5.2 A seleção de material: desenho, releitura e criação de zines feitos na sala de

5.2.1 Sketchbooks: Laboratório Romã

Na primeira reunião que fiz com os orientandos da IV Mostra de Tecnologia e Artes apresentei o edital do evento e conversamos sobre a categoria de desenho, uma novidade daquela edição em 2019. Foi uma reunião rápida que contou com a participação de apenas três alunos: Renato Rodrigues, Lívia Cristina e Tamires Rodrigues. Todos já eram meus alunos, sendo Lívia a mais recente, já que começara a ter aulas de Artes comigo naquele ano. Neste período inicial, ainda não havia o nome Grupo de Criação e Artes, embora já pensasse que poderíamos caminhar juntos para a formação de um.

No dia 28 de agosto, no segundo encontro realizada por nós, tendo a sala de informática da escola como lugar de reunião, levei vários dos meus sketchbooks de desenho, para que pudéssemos conversar a partir de exemplos práticos da nossa produção. Assim, pedi para que cada um levasse suas pastas, colecionadores ou cadernos onde costumavam desenhar ou guardar o que faziam. A ideia era colocar na mesa e mostrar o que cada um estava fazendo, o que cada um gostava de desenhar, ou a relação que cada um tinha com o desenho.

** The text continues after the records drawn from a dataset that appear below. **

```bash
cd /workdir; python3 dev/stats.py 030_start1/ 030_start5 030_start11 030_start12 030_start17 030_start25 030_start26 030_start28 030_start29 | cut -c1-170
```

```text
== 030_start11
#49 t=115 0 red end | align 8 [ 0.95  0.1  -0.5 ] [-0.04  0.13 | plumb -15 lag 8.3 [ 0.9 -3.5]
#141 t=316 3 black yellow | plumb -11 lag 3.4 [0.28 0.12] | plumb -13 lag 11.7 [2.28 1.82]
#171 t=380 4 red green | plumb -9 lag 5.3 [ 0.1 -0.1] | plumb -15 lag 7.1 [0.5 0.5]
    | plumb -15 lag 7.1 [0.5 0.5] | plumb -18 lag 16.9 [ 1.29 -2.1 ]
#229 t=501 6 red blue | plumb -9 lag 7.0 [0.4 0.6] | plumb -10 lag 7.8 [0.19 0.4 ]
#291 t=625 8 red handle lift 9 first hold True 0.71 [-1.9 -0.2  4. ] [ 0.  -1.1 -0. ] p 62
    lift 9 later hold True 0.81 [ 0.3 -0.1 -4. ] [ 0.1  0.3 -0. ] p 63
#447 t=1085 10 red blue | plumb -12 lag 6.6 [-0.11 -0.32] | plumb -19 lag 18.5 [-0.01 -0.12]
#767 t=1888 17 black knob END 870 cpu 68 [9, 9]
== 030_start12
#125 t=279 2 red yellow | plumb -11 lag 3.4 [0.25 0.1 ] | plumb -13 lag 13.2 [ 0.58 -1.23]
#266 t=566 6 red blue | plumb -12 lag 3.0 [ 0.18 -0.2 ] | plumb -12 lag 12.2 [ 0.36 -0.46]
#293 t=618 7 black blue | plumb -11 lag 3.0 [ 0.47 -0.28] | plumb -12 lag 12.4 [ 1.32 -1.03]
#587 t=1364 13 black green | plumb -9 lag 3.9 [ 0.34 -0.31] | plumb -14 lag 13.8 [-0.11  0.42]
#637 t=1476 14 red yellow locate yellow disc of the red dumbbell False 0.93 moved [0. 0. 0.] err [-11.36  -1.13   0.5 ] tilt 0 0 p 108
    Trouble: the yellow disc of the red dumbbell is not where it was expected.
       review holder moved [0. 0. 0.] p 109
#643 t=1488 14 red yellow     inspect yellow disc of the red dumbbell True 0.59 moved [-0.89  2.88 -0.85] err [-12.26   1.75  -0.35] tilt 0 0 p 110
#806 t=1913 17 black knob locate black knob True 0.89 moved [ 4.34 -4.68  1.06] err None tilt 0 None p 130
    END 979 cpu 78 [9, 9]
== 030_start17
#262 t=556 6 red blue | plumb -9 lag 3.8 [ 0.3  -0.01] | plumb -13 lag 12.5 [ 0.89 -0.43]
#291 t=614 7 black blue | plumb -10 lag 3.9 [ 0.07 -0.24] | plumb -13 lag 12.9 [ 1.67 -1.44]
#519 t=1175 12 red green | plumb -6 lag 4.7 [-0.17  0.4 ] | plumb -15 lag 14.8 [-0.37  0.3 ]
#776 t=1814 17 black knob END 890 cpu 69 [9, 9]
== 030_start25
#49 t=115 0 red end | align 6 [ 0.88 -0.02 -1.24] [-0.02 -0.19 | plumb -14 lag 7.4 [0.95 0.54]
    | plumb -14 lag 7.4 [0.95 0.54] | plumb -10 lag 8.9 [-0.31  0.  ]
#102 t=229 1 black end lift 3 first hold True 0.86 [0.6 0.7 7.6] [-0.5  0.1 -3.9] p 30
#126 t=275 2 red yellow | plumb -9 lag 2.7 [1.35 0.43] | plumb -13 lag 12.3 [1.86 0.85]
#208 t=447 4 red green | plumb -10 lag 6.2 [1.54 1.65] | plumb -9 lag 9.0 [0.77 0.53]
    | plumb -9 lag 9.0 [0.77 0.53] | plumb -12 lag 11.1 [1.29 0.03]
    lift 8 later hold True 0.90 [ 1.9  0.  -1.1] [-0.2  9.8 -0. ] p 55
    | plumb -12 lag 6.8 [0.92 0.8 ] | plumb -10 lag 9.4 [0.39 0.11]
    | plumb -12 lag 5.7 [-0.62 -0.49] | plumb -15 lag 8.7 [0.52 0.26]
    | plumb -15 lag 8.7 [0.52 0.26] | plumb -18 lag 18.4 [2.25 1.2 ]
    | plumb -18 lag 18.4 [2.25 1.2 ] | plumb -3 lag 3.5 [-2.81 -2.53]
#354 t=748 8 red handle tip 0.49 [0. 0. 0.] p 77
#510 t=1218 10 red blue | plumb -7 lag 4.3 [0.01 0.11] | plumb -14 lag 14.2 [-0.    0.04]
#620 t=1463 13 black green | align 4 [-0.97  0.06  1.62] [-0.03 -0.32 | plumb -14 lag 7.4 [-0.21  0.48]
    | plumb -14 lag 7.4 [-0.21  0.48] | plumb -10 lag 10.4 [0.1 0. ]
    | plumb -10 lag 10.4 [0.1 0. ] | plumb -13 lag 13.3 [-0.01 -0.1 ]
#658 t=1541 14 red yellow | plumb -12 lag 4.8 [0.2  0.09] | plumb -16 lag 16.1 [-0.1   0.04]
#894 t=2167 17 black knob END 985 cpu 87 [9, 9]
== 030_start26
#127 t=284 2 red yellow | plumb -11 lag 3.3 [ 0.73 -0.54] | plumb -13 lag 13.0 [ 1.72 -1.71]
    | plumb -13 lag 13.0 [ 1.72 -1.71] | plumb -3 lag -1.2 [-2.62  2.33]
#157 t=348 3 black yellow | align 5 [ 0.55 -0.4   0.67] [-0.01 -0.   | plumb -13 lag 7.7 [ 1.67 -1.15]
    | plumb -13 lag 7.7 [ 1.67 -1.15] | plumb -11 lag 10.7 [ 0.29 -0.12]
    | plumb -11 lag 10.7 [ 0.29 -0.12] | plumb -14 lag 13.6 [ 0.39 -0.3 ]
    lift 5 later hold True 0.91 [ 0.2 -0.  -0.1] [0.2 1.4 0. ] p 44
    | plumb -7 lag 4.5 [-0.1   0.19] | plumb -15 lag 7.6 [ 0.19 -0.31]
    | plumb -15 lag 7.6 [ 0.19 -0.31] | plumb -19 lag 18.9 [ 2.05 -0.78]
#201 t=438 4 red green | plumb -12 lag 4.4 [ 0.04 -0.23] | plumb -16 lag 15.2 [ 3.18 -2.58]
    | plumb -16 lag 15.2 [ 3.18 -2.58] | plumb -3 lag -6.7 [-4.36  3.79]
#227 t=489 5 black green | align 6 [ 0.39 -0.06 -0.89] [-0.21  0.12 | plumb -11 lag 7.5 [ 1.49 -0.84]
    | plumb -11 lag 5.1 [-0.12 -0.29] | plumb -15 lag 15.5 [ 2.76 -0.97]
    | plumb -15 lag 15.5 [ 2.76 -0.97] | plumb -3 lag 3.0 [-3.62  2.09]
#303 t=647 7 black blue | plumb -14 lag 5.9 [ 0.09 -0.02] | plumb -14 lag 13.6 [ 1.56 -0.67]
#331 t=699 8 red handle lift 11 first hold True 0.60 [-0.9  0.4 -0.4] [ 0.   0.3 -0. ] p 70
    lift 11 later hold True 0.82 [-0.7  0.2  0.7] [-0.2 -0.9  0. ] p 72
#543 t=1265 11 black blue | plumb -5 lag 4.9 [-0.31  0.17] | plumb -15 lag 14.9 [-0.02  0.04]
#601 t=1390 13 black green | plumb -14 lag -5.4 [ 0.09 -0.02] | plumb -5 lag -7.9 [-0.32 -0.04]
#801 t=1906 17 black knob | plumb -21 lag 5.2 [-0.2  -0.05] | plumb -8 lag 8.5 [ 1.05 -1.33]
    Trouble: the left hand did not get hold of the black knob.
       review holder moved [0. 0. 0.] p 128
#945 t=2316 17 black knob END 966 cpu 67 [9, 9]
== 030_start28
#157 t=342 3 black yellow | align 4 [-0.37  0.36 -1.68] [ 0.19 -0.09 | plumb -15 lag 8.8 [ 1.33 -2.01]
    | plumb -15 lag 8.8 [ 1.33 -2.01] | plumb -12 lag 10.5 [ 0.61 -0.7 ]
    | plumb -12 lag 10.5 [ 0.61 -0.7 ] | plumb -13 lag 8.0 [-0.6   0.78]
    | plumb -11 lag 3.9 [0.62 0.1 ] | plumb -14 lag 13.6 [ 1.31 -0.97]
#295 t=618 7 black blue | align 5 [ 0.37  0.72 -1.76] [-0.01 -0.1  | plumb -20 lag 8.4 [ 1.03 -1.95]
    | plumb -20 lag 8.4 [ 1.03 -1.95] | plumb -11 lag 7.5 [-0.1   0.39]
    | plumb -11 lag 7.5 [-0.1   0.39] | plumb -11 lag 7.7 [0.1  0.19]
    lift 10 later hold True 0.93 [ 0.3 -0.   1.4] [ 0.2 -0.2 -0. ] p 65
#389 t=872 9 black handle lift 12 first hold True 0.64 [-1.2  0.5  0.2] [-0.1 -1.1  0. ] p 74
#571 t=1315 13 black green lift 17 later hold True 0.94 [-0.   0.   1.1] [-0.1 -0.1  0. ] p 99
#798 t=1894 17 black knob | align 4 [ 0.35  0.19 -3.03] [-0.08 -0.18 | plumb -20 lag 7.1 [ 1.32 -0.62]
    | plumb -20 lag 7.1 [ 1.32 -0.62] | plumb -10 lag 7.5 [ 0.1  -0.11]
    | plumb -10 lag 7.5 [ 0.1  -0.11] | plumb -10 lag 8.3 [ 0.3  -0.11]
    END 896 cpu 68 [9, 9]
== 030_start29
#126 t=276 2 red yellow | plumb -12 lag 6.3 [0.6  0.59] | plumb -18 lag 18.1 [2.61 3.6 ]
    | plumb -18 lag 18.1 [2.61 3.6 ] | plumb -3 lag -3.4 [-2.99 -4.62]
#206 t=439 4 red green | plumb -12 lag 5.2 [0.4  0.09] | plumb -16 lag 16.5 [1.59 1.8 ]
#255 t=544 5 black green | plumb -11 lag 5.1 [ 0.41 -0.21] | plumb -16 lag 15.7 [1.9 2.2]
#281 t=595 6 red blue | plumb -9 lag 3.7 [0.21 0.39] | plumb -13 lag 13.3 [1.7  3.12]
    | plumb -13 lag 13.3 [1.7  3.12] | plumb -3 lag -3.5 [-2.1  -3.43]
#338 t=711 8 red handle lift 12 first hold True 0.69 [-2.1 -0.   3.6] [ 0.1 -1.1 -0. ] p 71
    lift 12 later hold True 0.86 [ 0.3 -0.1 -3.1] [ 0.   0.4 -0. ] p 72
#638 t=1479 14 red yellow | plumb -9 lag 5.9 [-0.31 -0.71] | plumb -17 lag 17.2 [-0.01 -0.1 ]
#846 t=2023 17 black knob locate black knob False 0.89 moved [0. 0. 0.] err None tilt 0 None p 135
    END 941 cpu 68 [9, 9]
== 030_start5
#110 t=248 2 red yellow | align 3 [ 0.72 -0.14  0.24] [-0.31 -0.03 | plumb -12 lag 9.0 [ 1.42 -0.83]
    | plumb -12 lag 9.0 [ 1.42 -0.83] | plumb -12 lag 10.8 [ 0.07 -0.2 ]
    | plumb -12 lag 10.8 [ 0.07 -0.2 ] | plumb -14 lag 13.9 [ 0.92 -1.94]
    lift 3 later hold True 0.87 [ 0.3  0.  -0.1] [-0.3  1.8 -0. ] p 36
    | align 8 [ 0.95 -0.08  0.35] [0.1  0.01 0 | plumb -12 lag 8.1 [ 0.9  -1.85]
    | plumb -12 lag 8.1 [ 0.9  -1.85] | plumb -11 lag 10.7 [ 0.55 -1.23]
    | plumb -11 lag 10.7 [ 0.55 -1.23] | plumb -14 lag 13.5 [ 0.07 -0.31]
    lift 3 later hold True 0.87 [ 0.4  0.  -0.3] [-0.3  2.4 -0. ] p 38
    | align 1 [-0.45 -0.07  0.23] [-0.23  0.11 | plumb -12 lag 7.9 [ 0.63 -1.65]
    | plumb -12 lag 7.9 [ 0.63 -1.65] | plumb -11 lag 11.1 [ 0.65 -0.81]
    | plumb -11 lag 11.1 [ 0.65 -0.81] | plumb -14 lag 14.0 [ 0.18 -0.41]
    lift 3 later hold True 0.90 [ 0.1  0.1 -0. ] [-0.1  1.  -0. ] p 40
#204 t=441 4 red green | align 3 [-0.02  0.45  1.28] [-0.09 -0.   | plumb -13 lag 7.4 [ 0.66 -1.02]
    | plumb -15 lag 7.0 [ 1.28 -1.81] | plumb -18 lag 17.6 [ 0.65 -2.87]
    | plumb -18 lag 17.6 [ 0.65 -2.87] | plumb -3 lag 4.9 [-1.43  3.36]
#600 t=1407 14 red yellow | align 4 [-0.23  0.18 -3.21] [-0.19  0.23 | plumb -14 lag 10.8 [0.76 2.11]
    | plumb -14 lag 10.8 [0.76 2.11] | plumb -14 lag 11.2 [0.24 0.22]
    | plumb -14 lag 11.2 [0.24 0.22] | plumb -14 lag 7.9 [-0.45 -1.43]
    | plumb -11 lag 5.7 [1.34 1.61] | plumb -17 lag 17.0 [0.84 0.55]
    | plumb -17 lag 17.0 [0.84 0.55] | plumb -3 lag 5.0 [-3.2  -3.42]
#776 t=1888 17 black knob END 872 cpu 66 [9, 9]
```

Figura 52 — Meus sketchbooks, material que levava com frequência para as reuniões

Fonte: Acervo pessoal.

Entre o material que levei, comentei de forma mais detalhada sobre o conteúdo das páginas de um caderno artesanal que havia comprado do amigo Jocilone Júnior, que, em parceria com seu colega Mateus Alves, fundou a Feitio Arte28. A linha nova de cadernos da Feitio tinha a capa tingida de pigmentos naturais variados, como aroeira, beterraba, barro, café, dentre outros. O que adquiri tinha a coloração amarelada e concentrada da romã com que fora produzido. Nele, pensei em criar composições em que o desenho dialogasse com diferentes técnicas e materialidades. Pensando que o pequeno caderno em formato A6 pudesse ser um pequeno espaço de experimentações, dei-lhe o nome de Laboratório Romã.

Figura 53 — Laboratório Romã, capa e páginas

Fonte: Acervo pessoal.

Contorno humano costurado com linha preta, apontando devaneio sobre a adstringência do coração; registro de um retrato 4x3; homem sensível com cabeça de flores envelhecidas em livro que, por não saber quem é, cai dentro da sua própria impressão digital – seu casaco foi feito com negativos de fotos batidas com câmera analógica; corte longitudinal no “Yellow Submarine” a revelar a vida secreta dos Beatles; coloração da capa do caderno feita com pigmentação de romã; antevisão de uma folha de castanhola – uma folha pode ser vista através da janela, mas a janela pode ser vista através da folha.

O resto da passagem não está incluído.